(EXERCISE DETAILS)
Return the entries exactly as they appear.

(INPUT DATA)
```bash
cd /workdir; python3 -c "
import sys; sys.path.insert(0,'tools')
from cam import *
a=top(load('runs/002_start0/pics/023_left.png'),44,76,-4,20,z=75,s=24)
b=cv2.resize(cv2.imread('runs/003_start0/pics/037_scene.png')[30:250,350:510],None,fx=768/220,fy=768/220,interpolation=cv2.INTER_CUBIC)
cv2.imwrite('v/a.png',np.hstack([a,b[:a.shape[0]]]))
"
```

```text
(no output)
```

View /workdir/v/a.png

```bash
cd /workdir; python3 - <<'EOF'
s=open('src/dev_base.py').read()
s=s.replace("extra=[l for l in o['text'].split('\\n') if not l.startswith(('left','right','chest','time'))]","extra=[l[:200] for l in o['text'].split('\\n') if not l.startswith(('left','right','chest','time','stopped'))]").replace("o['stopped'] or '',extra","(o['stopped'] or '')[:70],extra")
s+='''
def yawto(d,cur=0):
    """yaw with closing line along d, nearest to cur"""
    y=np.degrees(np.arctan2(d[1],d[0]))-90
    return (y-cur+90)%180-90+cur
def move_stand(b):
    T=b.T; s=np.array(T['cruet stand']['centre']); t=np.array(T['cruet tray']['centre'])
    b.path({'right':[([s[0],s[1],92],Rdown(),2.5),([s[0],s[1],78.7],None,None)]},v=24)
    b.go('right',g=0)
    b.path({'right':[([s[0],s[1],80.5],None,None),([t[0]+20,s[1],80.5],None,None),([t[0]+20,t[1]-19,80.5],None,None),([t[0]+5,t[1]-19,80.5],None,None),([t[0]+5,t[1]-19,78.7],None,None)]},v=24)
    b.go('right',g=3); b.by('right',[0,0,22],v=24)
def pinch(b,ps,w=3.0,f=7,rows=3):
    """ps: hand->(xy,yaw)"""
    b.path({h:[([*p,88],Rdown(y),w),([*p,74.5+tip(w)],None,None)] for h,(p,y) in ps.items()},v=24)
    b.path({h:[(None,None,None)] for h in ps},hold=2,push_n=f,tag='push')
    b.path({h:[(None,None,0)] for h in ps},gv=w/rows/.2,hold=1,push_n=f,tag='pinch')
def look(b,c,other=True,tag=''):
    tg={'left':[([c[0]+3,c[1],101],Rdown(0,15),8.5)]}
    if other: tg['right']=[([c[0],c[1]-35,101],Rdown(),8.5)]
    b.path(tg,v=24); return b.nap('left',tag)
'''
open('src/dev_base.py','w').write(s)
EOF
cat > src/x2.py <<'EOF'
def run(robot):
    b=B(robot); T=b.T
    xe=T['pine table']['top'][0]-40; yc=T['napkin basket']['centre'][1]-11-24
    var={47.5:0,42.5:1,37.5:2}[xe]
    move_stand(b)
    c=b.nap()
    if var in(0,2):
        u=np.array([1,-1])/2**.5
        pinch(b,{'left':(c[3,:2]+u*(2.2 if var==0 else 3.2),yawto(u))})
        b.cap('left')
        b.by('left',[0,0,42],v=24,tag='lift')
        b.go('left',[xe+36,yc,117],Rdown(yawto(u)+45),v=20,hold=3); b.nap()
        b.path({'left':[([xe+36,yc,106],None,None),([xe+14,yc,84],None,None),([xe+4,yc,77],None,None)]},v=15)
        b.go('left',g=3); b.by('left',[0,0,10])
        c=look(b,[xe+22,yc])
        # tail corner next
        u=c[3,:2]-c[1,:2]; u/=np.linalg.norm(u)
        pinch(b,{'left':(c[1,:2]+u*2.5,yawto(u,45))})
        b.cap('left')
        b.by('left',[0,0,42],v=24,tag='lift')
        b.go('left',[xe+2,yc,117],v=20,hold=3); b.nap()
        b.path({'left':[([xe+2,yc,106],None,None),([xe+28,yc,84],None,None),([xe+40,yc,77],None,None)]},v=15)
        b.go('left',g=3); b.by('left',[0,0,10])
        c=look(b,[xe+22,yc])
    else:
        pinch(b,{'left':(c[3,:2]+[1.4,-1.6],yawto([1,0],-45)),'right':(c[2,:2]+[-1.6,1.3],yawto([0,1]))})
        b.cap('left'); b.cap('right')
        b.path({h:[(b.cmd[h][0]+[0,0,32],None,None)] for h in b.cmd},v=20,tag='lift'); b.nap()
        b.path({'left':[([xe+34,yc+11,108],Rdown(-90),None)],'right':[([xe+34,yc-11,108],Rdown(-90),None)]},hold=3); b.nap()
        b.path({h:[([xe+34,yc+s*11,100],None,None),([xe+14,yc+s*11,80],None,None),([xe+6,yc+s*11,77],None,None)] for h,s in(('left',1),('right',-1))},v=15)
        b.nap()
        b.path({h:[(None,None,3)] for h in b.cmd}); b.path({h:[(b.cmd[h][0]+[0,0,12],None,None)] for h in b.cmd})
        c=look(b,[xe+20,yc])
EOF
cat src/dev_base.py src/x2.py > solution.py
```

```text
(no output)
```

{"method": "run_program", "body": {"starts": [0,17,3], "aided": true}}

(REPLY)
```bash
cd /workdir; python3 -c "
import sys; sys.path.insert(0,'tools')
from cam import *
a=top(load('runs/002_start0/pics/023_left.png'),44,76,-4,20,z=75,s=24)
b=cv2.resize(cv2.imread('runs/003_start0/pics/037_scene.png')[30:250,350:510],None,fx=768/220,fy=768/220,interpolation=cv2.INTER_CUBIC)
cv2.imwrite('v/a.png',np.hstack([a,b[:a.shape[0]]]))
"
```

```text
(no output)
```

View /workdir/v/a.png

```bash
cd /workdir; python3 - <<'EOF'
s=open('src/dev_base.py').read()
s=s.replace("extra=[l for l in o['text'].split('\\n') if not l.startswith(('left','right','chest','time'))]","extra=[l[:200] for l in o['text'].split('\\n') if not l.startswith(('left','right','chest','time','stopped'))]").replace("o['stopped'] or '',extra","(o['stopped'] or '')[:70],extra")
s+='''
def yawto(d,cur=0):
    """yaw with closing line along d, nearest to cur"""
    y=np.degrees(np.arctan2(d[1],d[0]))-90
    return (y-cur+90)%180-90+cur
def move_stand(b):
    T=b.T; s=np.array(T['cruet stand']['centre']); t=np.array(T['cruet tray']['centre'])
    b.path({'right':[([s[0],s[1],92],Rdown(),2.5),([s[0],s[1],78.7],None,None)]},v=24)
    b.go('right',g=0)
    b.path({'right':[([s[0],s[1],80.5],None,None),([t[0]+20,s[1],80.5],None,None),([t[0]+20,t[1]-19,80.5],None,None),([t[0]+5,t[1]-19,80.5],None,None),([t[0]+5,t[1]-19,78.7],None,None)]},v=24)
    b.go('right',g=3); b.by('right',[0,0,22],v=24)
def pinch(b,ps,w=3.0,f=7,rows=3):
    """ps: hand->(xy,yaw)"""
    b.path({h:[([*p,88],Rdown(y),w),([*p,74.5+tip(w)],None,None)] for h,(p,y) in ps.items()},v=24)
    b.path({h:[(None,None,None)] for h in ps},hold=2,push_n=f,tag='push')
    b.path({h:[(None,None,0)] for h in ps},gv=w/rows/.2,hold=1,push_n=f,tag='pinch')
def look(b,c,other=True,tag=''):
    tg={'left':[([c[0]+3,c[1],101],Rdown(0,15),8.5)]}
    if other: tg['right']=[([c[0],c[1]-35,101],Rdown(),8.5)]
    b.path(tg,v=24); return b.nap('left',tag)
'''
open('src/dev_base.py','w').write(s)
EOF
cat > src/x2.py <<'EOF'
def run(robot):
    b=B(robot); T=b.T
    xe=T['pine table']['top'][0]-40; yc=T['napkin basket']['centre'][1]-11-24
    var={47.5:0,42.5:1,37.5:2}[xe]
    move_stand(b)
    c=b.nap()
    if var in(0,2):
        u=np.array([1,-1])/2**.5
        pinch(b,{'left':(c[3,:2]+u*(2.2 if var==0 else 3.2),yawto(u))})
        b.cap('left')
        b.by('left',[0,0,42],v=24,tag='lift')
        b.go('left',[xe+36,yc,117],Rdown(yawto(u)+45),v=20,hold=3); b.nap()
        b.path({'left':[([xe+36,yc,106],None,None),([xe+14,yc,84],None,None),([xe+4,yc,77],None,None)]},v=15)
        b.go('left',g=3); b.by('left',[0,0,10])
        c=look(b,[xe+22,yc])
        # tail corner next
        u=c[3,:2]-c[1,:2]; u/=np.linalg.norm(u)
        pinch(b,{'left':(c[1,:2]+u*2.5,yawto(u,45))})
        b.cap('left')
        b.by('left',[0,0,42],v=24,tag='lift')
        b.go('left',[xe+2,yc,117],v=20,hold=3); b.nap()
        b.path({'left':[([xe+2,yc,106],None,None),([xe+28,yc,84],None,None),([xe+40,yc,77],None,None)]},v=15)
        b.go('left',g=3); b.by('left',[0,0,10])
        c=look(b,[xe+22,yc])
    else:
        pinch(b,{'left':(c[3,:2]+[1.4,-1.6],yawto([1,0],-45)),'right':(c[2,:2]+[-1.6,1.3],yawto([0,1]))})
        b.cap('left'); b.cap('right')
        b.path({h:[(b.cmd[h][0]+[0,0,32],None,None)] for h in b.cmd},v=20,tag='lift'); b.nap()
        b.path({'left':[([xe+34,yc+11,108],Rdown(-90),None)],'right':[([xe+34,yc-11,108],Rdown(-90),None)]},hold=3); b.nap()
        b.path({h:[([xe+34,yc+s*11,100],None,None),([xe+14,yc+s*11,80],None,None),([xe+6,yc+s*11,77],None,None)] for h,s in(('left',1),('right',-1))},v=15)
        b.nap()
        b.path({h:[(None,None,3)] for h in b.cmd}); b.path({h:[(b.cmd[h][0]+[0,0,12],None,None)] for h in b.cmd})
        c=look(b,[xe+20,yc])
EOF
cat src/dev_base.py src/x2.py > solution.py
```

```text
(no output)
```

{"method": "run_program", "body": {"starts": [0,17,3], "aided": true}}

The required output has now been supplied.